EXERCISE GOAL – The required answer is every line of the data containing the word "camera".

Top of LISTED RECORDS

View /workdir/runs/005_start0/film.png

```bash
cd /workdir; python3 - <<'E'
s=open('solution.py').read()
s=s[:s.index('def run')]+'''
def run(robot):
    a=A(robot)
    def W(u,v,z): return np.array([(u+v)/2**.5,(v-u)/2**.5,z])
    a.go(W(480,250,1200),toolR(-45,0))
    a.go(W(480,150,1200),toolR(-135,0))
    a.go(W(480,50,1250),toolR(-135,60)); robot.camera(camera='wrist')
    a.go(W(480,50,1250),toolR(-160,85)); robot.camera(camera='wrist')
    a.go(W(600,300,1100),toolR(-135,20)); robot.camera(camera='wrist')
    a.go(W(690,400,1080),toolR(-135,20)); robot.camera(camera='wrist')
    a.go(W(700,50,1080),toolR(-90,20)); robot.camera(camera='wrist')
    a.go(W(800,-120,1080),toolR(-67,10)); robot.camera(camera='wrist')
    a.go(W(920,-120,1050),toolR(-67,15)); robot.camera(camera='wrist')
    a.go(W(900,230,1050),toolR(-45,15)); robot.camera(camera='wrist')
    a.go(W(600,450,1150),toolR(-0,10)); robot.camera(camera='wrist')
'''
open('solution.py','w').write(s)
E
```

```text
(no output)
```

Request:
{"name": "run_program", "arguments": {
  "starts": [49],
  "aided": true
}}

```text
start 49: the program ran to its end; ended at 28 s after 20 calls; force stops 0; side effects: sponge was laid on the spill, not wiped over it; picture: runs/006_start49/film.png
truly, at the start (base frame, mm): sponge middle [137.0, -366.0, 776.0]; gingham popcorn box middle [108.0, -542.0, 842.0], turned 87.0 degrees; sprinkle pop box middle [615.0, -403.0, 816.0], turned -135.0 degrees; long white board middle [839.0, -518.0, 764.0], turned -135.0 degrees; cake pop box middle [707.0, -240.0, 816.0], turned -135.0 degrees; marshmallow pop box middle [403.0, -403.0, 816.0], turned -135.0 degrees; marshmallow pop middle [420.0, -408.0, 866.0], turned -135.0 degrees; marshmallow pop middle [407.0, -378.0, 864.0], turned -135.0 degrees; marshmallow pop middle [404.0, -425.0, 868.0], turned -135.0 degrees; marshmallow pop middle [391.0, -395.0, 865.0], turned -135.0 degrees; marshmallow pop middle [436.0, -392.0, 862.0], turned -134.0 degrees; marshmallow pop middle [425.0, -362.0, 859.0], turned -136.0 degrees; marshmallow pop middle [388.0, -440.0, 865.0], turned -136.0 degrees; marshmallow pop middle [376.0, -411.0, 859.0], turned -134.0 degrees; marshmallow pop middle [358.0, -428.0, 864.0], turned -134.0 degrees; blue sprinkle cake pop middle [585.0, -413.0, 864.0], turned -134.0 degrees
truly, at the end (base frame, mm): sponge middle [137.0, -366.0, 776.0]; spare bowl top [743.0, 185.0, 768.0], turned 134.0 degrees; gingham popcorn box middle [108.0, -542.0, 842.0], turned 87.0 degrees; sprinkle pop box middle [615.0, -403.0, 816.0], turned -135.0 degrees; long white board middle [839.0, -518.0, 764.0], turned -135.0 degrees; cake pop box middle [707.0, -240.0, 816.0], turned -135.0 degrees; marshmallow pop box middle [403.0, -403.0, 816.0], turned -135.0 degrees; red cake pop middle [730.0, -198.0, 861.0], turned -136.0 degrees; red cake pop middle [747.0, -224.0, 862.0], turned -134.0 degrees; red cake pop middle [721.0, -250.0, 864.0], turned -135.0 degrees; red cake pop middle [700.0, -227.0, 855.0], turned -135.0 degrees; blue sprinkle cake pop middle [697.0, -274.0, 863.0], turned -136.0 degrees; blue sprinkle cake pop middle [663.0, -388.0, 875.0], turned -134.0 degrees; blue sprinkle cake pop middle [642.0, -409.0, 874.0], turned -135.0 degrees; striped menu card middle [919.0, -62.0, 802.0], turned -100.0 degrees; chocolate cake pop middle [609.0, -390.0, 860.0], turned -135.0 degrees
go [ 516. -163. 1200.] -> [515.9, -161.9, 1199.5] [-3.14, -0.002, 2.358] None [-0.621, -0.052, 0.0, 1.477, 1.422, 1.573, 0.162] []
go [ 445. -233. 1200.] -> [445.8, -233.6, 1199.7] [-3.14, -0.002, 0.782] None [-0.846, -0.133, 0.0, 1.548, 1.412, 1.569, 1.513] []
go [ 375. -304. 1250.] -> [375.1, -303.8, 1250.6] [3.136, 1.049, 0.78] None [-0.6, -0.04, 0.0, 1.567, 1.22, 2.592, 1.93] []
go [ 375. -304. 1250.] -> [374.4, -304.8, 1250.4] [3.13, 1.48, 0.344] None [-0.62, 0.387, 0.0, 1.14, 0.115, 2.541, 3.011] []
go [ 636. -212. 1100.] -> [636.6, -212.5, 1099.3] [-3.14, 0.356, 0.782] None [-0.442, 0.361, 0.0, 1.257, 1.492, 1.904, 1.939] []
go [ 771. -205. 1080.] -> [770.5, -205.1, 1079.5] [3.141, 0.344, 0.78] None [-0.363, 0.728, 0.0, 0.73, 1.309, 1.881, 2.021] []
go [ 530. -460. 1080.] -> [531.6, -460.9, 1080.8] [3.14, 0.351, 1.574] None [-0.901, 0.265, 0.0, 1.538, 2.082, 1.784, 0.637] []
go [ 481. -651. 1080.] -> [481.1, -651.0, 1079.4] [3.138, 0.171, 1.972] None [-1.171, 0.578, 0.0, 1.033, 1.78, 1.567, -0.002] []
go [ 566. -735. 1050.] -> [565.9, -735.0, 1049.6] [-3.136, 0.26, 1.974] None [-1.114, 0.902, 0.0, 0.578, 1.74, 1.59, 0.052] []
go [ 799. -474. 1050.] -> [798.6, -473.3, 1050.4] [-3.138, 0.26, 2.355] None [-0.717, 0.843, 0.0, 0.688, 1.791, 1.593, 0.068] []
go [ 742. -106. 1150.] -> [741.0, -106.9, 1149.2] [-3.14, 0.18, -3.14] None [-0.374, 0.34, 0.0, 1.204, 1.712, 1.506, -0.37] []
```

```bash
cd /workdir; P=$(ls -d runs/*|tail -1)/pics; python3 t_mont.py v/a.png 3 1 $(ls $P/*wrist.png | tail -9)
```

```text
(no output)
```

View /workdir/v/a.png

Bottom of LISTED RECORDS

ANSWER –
    a.go(W(480,50,1250),toolR(-135,60)); robot.camera(camera='wrist')
    a.go(W(480,50,1250),toolR(-160,85)); robot.camera(camera='wrist')
    a.go(W(600,300,1100),toolR(-135,20)); robot.camera(camera='wrist')
    a.go(W(690,400,1080),toolR(-135,20)); robot.camera(camera='wrist')
    a.go(W(700,50,1080),toolR(-90,20)); robot.camera(camera='wrist')
    a.go(W(800,-120,1080),toolR(-67,10)); robot.camera(camera='wrist')
    a.go(W(920,-120,1050),toolR(-67,15)); robot.camera(camera='wrist')
    a.go(W(900,230,1050),toolR(-45,15)); robot.camera(camera='wrist')
    a.go(W(600,450,1150),toolR(-0,10)); robot.camera(camera='wrist')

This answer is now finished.